Being a divorced mother living outside of town, Hillary’s personal life was now contained in a small orbit: care for her ten-year-old daughter, maintain a small farmhouse, and go to work. When she was married, she and Robert had a social life with other couples. But now, any activities outside the home were planned to the taste of a ten-year-old. At least her evenings were available to write up her stories. And with no husband to talk to, she was free to scheme about her still-modest career.
The next morning she entered the gummy interior of Mr. Tarman’s nicotine den. “I have a proposition for you, Mr. Tarman.”
He looked surprised. She hadn’t knocked.
“I believe my idea for a column will raise the number of subscriptions. We both know that number is inching down. If, after my column has run for six weeks, that downward trend has ceased, I get to keep going.”
“Hold on now.”
“It wouldn’t be my writing.”
“What?”
“It would be an opportunity for your readers to send in—”
“We’ve got an advice column already. Dear Amy. A chance for readers to lay out the pathetic details of their love lives.”
“No, this is a chance to express themselves about their town. ‘Cadillac Voices.’ This would give readers a bit of a stake in the paper. They could contribute pieces of local history. Information that only they have because it’s been passed down in their family.”
Tarman leaned back and chewed on his cigar. “You know what you’re going to get—a lot of illiterate yammering, and then we’ll have to discontinue the column and a few readers will be pissed and cancel their subscriptions.”

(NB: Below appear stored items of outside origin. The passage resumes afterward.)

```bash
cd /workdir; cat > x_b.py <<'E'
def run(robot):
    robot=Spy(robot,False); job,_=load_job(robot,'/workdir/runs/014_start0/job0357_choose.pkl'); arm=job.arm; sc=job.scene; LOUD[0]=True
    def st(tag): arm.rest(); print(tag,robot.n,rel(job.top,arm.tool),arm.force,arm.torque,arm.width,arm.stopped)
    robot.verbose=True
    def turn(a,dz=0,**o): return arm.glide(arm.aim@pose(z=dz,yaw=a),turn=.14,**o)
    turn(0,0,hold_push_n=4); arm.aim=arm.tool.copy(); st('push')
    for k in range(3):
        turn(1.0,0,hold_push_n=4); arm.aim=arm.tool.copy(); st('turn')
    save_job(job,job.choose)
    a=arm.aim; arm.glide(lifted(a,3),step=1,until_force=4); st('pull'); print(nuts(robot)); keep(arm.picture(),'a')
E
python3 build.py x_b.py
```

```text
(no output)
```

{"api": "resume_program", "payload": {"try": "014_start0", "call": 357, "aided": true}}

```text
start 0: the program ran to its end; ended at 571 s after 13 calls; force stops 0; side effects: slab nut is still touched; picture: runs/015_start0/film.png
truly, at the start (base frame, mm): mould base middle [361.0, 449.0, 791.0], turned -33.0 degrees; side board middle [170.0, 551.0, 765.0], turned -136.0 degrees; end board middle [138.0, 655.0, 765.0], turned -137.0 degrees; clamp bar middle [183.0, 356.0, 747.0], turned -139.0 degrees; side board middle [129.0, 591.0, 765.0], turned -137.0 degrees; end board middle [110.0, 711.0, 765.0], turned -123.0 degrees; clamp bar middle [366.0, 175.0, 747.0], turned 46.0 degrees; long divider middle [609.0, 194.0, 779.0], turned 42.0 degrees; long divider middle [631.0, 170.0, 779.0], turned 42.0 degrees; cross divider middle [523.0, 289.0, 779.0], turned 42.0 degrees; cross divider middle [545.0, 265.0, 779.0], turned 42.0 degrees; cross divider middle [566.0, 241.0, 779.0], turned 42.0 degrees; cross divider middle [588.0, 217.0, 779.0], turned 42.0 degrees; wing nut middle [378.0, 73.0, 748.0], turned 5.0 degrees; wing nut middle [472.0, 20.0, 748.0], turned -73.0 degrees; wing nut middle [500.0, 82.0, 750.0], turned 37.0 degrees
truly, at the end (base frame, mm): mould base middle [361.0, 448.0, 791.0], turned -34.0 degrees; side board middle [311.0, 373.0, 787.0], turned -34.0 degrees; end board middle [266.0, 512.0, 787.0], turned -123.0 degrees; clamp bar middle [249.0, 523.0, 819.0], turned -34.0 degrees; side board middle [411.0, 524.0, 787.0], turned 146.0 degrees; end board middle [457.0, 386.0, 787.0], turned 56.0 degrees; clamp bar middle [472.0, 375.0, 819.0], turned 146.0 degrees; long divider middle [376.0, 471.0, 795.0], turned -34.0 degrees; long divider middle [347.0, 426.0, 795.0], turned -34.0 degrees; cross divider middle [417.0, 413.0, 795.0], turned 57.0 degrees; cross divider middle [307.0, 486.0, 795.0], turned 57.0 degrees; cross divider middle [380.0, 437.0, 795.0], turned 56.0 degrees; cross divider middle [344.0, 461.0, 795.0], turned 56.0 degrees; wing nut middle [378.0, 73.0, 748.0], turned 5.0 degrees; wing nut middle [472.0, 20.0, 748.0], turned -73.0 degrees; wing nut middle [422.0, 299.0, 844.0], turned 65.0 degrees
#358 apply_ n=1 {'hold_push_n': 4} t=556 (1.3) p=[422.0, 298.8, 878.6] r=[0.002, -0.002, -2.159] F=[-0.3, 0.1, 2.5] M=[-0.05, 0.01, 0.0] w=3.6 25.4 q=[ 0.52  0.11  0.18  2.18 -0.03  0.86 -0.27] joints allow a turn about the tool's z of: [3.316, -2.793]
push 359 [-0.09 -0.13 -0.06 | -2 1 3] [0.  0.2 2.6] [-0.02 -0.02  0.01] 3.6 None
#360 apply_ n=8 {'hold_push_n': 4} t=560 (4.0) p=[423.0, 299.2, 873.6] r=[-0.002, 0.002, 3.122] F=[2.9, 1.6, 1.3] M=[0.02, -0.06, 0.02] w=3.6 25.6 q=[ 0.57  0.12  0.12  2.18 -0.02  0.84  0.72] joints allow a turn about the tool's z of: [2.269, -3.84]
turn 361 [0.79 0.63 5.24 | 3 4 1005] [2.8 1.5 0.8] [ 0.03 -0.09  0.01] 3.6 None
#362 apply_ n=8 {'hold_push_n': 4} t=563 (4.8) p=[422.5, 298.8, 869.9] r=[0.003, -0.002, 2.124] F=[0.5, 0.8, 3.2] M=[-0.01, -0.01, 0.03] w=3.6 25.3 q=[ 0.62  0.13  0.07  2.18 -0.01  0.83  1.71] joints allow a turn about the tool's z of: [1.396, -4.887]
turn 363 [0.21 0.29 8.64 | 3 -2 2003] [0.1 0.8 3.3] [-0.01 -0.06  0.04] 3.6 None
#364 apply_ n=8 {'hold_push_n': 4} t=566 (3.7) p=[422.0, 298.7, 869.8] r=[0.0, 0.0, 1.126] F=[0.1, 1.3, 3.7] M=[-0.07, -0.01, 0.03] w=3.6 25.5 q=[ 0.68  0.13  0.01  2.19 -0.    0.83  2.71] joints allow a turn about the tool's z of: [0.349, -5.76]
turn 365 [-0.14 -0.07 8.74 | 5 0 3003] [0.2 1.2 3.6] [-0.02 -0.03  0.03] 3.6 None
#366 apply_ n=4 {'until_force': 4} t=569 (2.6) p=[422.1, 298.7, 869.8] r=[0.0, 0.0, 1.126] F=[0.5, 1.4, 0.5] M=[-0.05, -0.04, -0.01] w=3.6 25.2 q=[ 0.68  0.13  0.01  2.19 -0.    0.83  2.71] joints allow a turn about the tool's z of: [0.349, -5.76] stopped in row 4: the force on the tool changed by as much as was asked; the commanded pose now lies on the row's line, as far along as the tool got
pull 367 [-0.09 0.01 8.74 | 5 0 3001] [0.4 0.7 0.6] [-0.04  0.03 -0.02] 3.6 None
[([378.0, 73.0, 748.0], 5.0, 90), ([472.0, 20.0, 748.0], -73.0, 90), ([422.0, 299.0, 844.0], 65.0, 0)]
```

Tarman sat up straighter. “I started this paper over forty years ago. It was going to inform opinions, get people talking about local and state issues, raise the level of conversation!” His nostrils flared and he stared straight ahead. “Oh, it was going to be a big asset to the community until everybody got their news from television and then everybody got their news from computers. Besides, you don’t want to know what’s out there. A lot of empty-headed, knee-jerk spewing that people will pass off as their opinions. I know this town, kiddo.”
“But we have experts here. People over at the community college. There are more PhDs over there than you’d think. This could tap into what they have to offer. Believe me. If they wrote it, they will want to read it and have their colleagues read it. They’ll put it on their resumés, for godsake.”
“You’ll have to insist on a word limit if you get those people involved.”
“Let’s try it. What have we got to lose? People will be proud to see their piece in their hometown paper.”
“And fix all the spelling and grammar in the rest. Maybe some old-timers could give us some history we could use as filler.”
“What could be great is hearing from young people about their jobs or students talking about their classes. Newcomers, what are their first impressions? Are we as friendly a town as our advertising says we are?”
Tarman hissed a long sigh. “I’m warning you, this is going bring in a load of crap.”
“Okay. We’ll see. I’ll write a short piece announcing it.” She smiled.
“Hold on now. We’ll see if we get anything the first time.”
Three weeks later Hillary had made her selection for the first Voice. She threw a headline on it and carried it into Mr. Tarman’s office.
WHEN IT WAS REALLY DRY
People in Cadillac keep complaining about the weather. This ain’t dry, what you see here today. When an old-time Oklahoman says things were dry, he is talking about saplings keeling over and blowing away, the hot night wind sweeping away the earth around the hairlike roots of your hand-watered tomato plants, and the earth cracking open. The young don’t know about the old days when the dead grass could cut your bare feet.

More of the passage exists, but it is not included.